Palladino also said that a bachelor’s degree does not completely prepare students for entering the job market.

“It’s [obtaining a B.A.] a way of building abstract skills, how you communicate, organize your opinion, and express that to someone,” he said.

“You’re not just writing a paper. You’re building an argument, organizing your ideas, and years later you’ll realize it was useful.”

Bostelman agrees that a college degree is more theoretical than practical.

“College didn’t really change my long-term goals, it just inspired me to push them further,” he said.

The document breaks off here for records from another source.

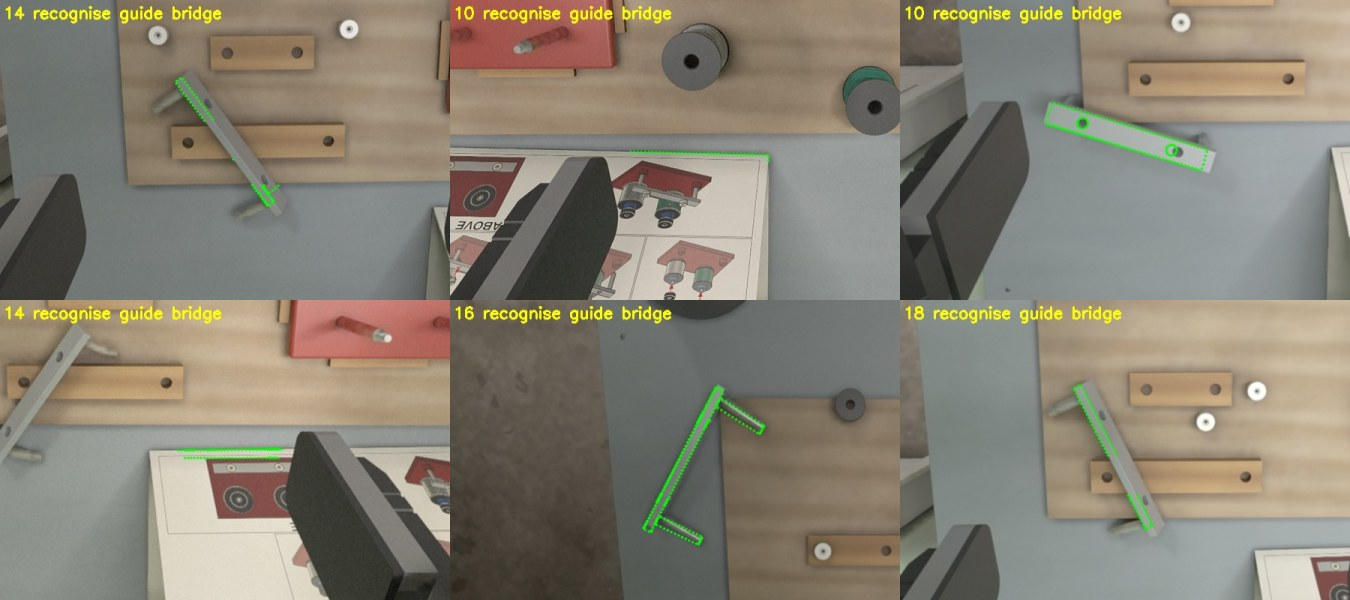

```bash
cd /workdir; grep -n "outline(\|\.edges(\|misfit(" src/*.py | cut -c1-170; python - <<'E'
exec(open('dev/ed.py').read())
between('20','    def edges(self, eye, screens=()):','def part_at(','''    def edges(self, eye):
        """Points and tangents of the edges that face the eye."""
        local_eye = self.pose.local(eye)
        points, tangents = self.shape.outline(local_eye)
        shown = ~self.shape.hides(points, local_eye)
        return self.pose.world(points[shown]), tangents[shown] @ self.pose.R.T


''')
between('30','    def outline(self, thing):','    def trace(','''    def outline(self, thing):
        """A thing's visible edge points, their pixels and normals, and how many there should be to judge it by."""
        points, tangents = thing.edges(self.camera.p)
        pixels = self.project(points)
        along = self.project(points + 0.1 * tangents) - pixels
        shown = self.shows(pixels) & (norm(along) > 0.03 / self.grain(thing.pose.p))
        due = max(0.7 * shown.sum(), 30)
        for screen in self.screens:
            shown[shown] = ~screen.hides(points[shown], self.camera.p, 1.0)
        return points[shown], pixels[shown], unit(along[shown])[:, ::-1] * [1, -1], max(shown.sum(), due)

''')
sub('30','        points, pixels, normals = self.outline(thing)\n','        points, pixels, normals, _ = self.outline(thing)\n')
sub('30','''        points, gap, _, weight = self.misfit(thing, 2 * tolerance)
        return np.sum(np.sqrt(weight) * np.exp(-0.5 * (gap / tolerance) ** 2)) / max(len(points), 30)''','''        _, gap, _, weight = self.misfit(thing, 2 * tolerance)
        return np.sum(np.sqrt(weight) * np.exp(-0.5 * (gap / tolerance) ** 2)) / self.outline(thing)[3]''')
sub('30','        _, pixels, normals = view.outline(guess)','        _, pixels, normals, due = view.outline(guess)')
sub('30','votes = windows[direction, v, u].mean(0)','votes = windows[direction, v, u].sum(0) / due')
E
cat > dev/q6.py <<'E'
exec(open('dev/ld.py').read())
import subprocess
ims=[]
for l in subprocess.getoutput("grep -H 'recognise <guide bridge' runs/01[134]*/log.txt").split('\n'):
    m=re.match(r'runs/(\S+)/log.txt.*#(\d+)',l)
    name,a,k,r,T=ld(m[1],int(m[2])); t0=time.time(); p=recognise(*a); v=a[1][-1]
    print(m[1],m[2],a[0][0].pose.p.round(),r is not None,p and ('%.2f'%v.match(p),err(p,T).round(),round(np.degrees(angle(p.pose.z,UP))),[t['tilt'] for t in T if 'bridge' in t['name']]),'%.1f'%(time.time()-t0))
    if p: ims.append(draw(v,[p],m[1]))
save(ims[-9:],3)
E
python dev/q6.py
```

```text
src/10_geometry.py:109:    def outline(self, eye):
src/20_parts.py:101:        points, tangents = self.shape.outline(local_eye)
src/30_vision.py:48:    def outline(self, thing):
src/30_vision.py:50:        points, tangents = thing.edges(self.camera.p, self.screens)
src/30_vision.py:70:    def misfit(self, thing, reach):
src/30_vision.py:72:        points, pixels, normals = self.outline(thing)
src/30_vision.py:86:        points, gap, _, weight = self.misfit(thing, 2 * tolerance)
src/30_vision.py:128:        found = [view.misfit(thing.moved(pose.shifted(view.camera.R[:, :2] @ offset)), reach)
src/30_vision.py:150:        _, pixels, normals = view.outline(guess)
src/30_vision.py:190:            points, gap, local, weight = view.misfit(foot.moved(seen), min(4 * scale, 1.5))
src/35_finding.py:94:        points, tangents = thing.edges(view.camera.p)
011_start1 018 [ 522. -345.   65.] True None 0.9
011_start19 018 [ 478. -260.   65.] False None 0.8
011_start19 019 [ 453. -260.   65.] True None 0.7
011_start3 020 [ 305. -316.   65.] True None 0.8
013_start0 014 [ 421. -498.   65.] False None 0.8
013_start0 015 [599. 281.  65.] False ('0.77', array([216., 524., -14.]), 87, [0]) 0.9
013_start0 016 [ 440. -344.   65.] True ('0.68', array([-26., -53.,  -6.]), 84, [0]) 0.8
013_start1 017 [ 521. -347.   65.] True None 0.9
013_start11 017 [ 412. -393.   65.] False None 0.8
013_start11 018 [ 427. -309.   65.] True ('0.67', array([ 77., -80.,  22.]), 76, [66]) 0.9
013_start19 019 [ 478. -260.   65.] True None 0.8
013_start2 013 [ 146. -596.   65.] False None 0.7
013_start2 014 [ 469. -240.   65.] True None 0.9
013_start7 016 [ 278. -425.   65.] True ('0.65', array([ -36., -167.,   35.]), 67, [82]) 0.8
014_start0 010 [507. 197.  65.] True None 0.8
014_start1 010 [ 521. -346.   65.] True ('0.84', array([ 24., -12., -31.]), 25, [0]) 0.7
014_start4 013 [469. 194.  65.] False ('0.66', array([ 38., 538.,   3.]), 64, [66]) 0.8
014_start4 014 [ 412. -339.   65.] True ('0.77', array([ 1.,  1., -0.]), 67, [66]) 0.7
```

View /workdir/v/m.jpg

“You can do anything when you graduate college. It’s at this point when you have the most freedom in your life, and you almost feel restricted and confined because you don’t know what to do with the momentum and energy, because you can do anything with it.”

But this freedom need not be paralyzing.

“You don’t have to know after getting your graduate degree what you’re going to do next year, in five years, ten years, or what you’re going to do for the rest of your life,” Skvarla said. “Just go in a direction.”

Similarly, Palladino advises students to decide what their big goal is, then find out what small steps will allow them to get to that point, and to start working on these smaller steps one at a time.

So instead of looking at the end of your college career as a bleak and abrupt end to the lifestyle you’ve known, consider Bostelman’s more positive view of the shift in his own life.

“The post college years are really what you make of them. You can take the confidence and driven spirit that you gained from college and channel that into something productive.”